Well getting older is better than the alternative... I know what ya mean though. I was born 9 weeks early and due to the oxygen that I recieved as an infant my eye sight has been a problem my entire life. I am near sighted but without my glasses I cant read the words Im typing on the computer. My eye sight has started to stabalize and I am working on getting laser surgery.
 
As a semi-relevant side note, in Russia, one is actually required to pass an examination by an eye doctor before they're allowed to own a gun.

...A ton of other restrictions apply as well.
 
As a semi-relevant side note, in Russia, one is actually required to pass an examination by an eye doctor before they're allowed to own a gun.

...A ton of other restrictions apply as well.

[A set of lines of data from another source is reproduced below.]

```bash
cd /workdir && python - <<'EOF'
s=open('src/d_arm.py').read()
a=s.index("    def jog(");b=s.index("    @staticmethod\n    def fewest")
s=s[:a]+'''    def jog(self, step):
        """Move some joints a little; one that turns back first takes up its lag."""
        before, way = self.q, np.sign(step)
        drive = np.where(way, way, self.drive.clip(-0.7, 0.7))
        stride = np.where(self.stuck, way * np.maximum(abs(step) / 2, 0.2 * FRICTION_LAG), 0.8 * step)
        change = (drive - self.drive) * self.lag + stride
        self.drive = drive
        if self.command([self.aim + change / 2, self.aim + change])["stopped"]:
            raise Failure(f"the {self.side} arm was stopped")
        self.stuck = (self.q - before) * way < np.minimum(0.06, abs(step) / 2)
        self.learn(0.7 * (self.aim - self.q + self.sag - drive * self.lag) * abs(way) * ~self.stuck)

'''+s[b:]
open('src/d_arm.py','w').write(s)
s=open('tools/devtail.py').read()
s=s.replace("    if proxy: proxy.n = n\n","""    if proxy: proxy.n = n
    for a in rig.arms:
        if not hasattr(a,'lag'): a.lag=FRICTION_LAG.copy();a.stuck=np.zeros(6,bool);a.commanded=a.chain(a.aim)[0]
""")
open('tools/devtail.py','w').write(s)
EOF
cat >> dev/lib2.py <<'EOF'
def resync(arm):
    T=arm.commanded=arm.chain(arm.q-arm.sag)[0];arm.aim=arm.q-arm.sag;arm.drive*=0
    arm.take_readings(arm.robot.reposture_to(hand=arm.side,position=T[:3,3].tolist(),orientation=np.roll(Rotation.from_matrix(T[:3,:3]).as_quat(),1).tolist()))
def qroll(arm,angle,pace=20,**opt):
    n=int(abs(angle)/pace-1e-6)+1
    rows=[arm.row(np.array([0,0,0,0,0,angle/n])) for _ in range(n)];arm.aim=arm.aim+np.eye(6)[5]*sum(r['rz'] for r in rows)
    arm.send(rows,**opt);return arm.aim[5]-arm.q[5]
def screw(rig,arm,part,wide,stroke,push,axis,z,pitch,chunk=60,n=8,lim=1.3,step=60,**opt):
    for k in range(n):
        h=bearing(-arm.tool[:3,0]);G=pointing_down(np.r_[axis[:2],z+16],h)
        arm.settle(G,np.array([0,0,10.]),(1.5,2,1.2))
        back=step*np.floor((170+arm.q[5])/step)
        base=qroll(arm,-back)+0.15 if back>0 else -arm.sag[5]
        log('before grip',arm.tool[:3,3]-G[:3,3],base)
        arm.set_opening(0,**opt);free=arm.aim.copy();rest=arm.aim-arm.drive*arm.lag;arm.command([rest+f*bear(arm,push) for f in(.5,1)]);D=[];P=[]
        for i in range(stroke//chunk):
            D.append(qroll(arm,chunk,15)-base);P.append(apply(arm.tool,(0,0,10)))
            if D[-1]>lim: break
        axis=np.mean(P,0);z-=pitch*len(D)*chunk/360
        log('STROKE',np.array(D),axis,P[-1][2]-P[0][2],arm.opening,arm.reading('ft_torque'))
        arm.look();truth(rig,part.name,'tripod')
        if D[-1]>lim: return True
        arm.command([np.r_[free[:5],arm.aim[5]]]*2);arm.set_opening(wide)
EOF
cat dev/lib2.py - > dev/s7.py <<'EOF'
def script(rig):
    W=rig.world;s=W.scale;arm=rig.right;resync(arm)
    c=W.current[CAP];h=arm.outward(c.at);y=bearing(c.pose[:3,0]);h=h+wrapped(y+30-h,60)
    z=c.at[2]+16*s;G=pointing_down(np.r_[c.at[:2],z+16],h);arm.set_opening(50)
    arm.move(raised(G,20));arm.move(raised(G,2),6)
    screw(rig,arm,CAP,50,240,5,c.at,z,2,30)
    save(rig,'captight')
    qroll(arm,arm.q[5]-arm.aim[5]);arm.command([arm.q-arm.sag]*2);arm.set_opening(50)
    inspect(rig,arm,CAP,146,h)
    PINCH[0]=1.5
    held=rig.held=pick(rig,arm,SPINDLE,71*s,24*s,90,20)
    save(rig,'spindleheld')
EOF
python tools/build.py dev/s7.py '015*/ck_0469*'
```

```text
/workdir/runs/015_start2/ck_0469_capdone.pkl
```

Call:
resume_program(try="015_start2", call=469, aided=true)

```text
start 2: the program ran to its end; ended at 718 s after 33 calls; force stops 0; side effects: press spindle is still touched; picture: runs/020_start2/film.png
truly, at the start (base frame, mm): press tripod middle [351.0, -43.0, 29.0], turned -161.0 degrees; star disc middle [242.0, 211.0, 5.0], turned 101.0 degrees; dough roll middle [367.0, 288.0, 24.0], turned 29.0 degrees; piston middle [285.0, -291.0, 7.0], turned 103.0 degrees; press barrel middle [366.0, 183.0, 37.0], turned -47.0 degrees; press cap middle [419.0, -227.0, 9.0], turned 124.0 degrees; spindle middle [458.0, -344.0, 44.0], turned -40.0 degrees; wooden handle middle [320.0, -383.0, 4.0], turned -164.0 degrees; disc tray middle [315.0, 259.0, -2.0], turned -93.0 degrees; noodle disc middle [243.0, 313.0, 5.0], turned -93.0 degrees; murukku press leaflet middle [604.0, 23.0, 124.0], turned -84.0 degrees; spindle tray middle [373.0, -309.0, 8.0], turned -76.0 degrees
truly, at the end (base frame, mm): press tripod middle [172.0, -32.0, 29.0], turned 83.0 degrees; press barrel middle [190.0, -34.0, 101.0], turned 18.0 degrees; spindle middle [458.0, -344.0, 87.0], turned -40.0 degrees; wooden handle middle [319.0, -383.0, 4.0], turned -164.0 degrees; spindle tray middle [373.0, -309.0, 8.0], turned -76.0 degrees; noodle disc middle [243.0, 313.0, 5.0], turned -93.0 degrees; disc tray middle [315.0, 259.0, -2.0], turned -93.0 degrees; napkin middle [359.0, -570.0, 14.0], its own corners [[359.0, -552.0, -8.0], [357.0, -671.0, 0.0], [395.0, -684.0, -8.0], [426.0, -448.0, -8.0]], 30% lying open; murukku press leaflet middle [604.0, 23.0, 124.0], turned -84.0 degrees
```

Then again, I bet bribing the clerk for a gun license there costs less than a CHL does here.
 
Then again, I bet bribing the clerk for a gun license there costs less than a CHL does here.

Oh, you'd think so, but it's more complicated than that! You also have to get a criminal and psychological background check, provide evidence that you have a secure, lockable way to store the gun in your home, you must also be an active member of an officially recognized hunting club if it's a long gun, so that's either a lot of paperwork and hoop-jumping or bribes really add up, and then you may run into the misfortune that somewhere in the process is an honest and ethical person and you'll get declined. In practice, I believe most people do get declined. Handgun ownership isn't allowed at all, except by those who were given one as an award for military service.

But now we're straying from the topic at hand. To bring it all back, I guess, be glad that here the eye doctors can help you see well enough to shoot, rather than deciding whether or not you get that right at all.